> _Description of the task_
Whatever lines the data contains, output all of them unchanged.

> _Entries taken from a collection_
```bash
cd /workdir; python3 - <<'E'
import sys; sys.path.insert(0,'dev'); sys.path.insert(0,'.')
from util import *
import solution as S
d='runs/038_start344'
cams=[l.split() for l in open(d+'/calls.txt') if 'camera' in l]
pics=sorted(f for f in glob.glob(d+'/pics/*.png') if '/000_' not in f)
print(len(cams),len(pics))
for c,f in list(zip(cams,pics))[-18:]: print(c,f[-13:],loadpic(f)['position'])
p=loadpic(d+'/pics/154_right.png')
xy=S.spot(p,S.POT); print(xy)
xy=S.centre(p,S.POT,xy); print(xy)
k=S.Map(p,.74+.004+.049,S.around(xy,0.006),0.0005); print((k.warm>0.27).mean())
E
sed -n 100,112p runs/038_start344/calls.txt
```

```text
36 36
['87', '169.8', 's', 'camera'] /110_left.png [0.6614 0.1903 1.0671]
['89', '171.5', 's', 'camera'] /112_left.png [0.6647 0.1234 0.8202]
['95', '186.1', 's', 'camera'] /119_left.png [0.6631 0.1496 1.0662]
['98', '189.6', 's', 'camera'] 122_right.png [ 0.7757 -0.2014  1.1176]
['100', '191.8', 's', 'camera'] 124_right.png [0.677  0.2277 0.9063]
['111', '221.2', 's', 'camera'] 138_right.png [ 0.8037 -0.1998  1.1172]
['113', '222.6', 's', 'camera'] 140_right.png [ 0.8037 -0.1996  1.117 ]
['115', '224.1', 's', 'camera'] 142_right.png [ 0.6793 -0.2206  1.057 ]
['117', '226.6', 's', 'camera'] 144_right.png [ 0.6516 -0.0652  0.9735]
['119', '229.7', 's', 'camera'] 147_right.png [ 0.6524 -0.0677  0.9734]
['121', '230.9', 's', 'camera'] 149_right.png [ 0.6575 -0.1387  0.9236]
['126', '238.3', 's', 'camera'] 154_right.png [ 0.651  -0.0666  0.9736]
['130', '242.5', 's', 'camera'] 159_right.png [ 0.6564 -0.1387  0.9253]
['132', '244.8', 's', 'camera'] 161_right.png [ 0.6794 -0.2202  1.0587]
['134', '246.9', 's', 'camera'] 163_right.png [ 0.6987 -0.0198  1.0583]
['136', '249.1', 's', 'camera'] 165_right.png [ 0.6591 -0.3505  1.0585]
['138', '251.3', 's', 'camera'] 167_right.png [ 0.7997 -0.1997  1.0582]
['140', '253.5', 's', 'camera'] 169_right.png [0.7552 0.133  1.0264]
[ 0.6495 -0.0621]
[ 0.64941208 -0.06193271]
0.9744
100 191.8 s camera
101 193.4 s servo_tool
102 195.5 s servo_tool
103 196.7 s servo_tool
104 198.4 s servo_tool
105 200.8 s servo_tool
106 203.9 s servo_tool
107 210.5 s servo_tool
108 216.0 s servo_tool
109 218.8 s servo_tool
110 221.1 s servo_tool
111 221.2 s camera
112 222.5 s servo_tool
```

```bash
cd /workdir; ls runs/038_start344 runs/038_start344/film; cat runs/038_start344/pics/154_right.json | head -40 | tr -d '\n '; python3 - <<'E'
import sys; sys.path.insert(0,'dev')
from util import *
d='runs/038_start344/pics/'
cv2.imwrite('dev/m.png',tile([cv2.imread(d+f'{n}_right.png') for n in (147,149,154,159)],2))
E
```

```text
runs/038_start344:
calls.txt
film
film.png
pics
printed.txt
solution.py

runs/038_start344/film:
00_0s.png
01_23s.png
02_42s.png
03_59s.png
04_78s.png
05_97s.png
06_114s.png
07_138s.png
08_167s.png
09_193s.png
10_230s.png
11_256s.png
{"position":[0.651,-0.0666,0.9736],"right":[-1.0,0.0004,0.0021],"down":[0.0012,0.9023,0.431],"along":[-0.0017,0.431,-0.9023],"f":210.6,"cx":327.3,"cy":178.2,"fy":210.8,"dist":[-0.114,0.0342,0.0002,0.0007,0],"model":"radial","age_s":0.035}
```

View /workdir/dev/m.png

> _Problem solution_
```bash
cd /workdir; python3 - <<'E'
import sys; sys.path.insert(0,'dev'); sys.path.insert(0,'.')
from util import *
import solution as S
d='runs/038_start344'
cams=[l.split() for l in open(d+'/calls.txt') if 'camera' in l]
pics=sorted(f for f in glob.glob(d+'/pics/*.png') if '/000_' not in f)
print(len(cams),len(pics))
for c,f in list(zip(cams,pics))[-18:]: print(c,f[-13:],loadpic(f)['position'])
p=loadpic(d+'/pics/154_right.png')
xy=S.spot(p,S.POT); print(xy)
xy=S.centre(p,S.POT,xy); print(xy)
k=S.Map(p,.74+.004+.049,S.around(xy,0.006),0.0005); print((k.warm>0.27).mean())
E
sed -n 100,112p runs/038_start344/calls.txt
```

```text
36 36
['87', '169.8', 's', 'camera'] /110_left.png [0.6614 0.1903 1.0671]
['89', '171.5', 's', 'camera'] /112_left.png [0.6647 0.1234 0.8202]
['95', '186.1', 's', 'camera'] /119_left.png [0.6631 0.1496 1.0662]
['98', '189.6', 's', 'camera'] 122_right.png [ 0.7757 -0.2014  1.1176]
['100', '191.8', 's', 'camera'] 124_right.png [0.677  0.2277 0.9063]
['111', '221.2', 's', 'camera'] 138_right.png [ 0.8037 -0.1998  1.1172]
['113', '222.6', 's', 'camera'] 140_right.png [ 0.8037 -0.1996  1.117 ]
['115', '224.1', 's', 'camera'] 142_right.png [ 0.6793 -0.2206  1.057 ]
['117', '226.6', 's', 'camera'] 144_right.png [ 0.6516 -0.0652  0.9735]
['119', '229.7', 's', 'camera'] 147_right.png [ 0.6524 -0.0677  0.9734]
['121', '230.9', 's', 'camera'] 149_right.png [ 0.6575 -0.1387  0.9236]
['126', '238.3', 's', 'camera'] 154_right.png [ 0.651  -0.0666  0.9736]
['130', '242.5', 's', 'camera'] 159_right.png [ 0.6564 -0.1387  0.9253]
['132', '244.8', 's', 'camera'] 161_right.png [ 0.6794 -0.2202  1.0587]
['134', '246.9', 's', 'camera'] 163_right.png [ 0.6987 -0.0198  1.0583]
['136', '249.1', 's', 'camera'] 165_right.png [ 0.6591 -0.3505  1.0585]
['138', '251.3', 's', 'camera'] 167_right.png [ 0.7997 -0.1997  1.0582]
['140', '253.5', 's', 'camera'] 169_right.png [0.7552 0.133  1.0264]
[ 0.6495 -0.0621]
[ 0.64941208 -0.06193271]
0.9744
100 191.8 s camera
101 193.4 s servo_tool
102 195.5 s servo_tool
103 196.7 s servo_tool
104 198.4 s servo_tool
105 200.8 s servo_tool
106 203.9 s servo_tool
107 210.5 s servo_tool
108 216.0 s servo_tool
109 218.8 s servo_tool
110 221.1 s servo_tool
111 221.2 s camera
112 222.5 s servo_tool
```

```bash
cd /workdir; ls runs/038_start344 runs/038_start344/film; cat runs/038_start344/pics/154_right.json | head -40 | tr -d '\n '; python3 - <<'E'
import sys; sys.path.insert(0,'dev')
from util import *
d='runs/038_start344/pics/'
cv2.imwrite('dev/m.png',tile([cv2.imread(d+f'{n}_right.png') for n in (147,149,154,159)],2))
E
```

```text
runs/038_start344:
calls.txt
film
film.png
pics
printed.txt
solution.py

runs/038_start344/film:
00_0s.png
01_23s.png
02_42s.png
03_59s.png
04_78s.png
05_97s.png
06_114s.png
07_138s.png
08_167s.png
09_193s.png
10_230s.png
11_256s.png
{"position":[0.651,-0.0666,0.9736],"right":[-1.0,0.0004,0.0021],"down":[0.0012,0.9023,0.431],"along":[-0.0017,0.431,-0.9023],"f":210.6,"cx":327.3,"cy":178.2,"fy":210.8,"dist":[-0.114,0.0342,0.0002,0.0007,0],"model":"radial","age_s":0.035}
```

View /workdir/dev/m.png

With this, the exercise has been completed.